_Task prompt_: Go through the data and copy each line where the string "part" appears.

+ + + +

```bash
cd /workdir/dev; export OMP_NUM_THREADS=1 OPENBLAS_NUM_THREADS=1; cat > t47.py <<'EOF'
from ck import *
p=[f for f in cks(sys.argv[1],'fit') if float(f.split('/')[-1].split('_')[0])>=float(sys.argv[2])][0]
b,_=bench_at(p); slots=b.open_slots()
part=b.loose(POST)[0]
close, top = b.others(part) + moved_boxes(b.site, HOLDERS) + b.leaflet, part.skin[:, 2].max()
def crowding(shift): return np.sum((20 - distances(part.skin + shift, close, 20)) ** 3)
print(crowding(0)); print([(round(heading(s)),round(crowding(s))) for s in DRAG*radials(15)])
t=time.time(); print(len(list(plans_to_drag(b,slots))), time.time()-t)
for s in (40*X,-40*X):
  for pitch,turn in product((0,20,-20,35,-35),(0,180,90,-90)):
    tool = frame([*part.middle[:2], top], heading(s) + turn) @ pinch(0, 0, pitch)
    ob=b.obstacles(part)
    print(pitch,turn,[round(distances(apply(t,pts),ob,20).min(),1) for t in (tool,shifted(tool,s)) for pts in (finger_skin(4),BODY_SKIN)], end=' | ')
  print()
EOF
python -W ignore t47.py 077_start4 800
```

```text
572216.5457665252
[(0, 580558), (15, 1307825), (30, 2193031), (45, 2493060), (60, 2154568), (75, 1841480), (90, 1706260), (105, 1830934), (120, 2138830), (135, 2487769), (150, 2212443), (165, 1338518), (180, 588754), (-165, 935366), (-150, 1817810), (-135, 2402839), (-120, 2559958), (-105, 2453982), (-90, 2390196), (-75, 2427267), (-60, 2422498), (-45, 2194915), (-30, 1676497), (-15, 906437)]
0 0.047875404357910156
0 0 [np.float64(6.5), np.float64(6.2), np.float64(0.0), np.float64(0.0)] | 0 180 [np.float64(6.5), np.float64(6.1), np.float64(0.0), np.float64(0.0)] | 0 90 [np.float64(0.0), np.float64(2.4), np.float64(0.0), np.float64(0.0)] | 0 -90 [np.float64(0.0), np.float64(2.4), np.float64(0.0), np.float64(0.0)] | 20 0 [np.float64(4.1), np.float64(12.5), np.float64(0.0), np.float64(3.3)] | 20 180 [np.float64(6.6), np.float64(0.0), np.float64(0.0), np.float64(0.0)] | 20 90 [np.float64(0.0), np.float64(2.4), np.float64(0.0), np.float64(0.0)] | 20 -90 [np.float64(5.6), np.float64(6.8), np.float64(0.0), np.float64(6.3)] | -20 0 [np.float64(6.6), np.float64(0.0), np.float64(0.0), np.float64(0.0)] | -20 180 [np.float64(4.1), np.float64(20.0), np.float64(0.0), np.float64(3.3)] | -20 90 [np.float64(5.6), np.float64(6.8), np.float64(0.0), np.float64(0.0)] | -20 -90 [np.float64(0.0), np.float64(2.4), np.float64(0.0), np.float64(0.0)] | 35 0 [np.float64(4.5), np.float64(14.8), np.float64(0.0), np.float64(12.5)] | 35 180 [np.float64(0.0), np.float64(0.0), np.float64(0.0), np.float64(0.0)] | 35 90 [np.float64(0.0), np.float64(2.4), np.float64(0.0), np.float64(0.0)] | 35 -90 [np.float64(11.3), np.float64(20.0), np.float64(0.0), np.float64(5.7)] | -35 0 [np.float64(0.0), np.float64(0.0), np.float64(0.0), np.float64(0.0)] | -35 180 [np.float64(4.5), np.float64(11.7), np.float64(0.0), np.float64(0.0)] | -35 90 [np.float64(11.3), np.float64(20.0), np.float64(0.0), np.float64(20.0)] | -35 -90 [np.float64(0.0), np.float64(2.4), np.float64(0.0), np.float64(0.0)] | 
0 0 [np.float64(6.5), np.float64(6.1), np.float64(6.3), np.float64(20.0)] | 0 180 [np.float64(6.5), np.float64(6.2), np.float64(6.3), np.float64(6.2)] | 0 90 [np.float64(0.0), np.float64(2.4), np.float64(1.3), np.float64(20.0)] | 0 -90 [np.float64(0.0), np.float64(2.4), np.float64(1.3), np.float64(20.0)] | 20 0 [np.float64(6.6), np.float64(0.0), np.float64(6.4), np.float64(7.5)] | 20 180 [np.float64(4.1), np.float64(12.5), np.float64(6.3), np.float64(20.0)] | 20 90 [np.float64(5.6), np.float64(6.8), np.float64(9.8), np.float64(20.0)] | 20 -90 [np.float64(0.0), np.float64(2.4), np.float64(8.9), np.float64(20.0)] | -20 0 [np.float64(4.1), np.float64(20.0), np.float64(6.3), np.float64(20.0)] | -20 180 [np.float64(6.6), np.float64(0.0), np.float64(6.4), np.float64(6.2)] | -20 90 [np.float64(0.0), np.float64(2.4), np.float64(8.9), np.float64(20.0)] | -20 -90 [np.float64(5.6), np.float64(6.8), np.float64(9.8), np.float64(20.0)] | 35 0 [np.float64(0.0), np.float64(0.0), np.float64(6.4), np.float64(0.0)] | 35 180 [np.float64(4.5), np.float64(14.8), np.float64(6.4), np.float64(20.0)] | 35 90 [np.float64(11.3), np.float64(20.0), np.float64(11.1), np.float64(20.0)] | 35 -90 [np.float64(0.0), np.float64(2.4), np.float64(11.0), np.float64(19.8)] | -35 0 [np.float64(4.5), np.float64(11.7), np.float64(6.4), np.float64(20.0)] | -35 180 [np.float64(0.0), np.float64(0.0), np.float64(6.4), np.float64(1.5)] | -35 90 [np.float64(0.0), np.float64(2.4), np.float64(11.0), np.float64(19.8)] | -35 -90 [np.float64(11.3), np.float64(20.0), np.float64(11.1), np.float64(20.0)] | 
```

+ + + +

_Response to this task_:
part=b.loose(POST)[0]
close, top = b.others(part) + moved_boxes(b.site, HOLDERS) + b.leaflet, part.skin[:, 2].max()
def crowding(shift): return np.sum((20 - distances(part.skin + shift, close, 20)) ** 3)
    tool = frame([*part.middle[:2], top], heading(s) + turn) @ pinch(0, 0, pitch)
    ob=b.obstacles(part)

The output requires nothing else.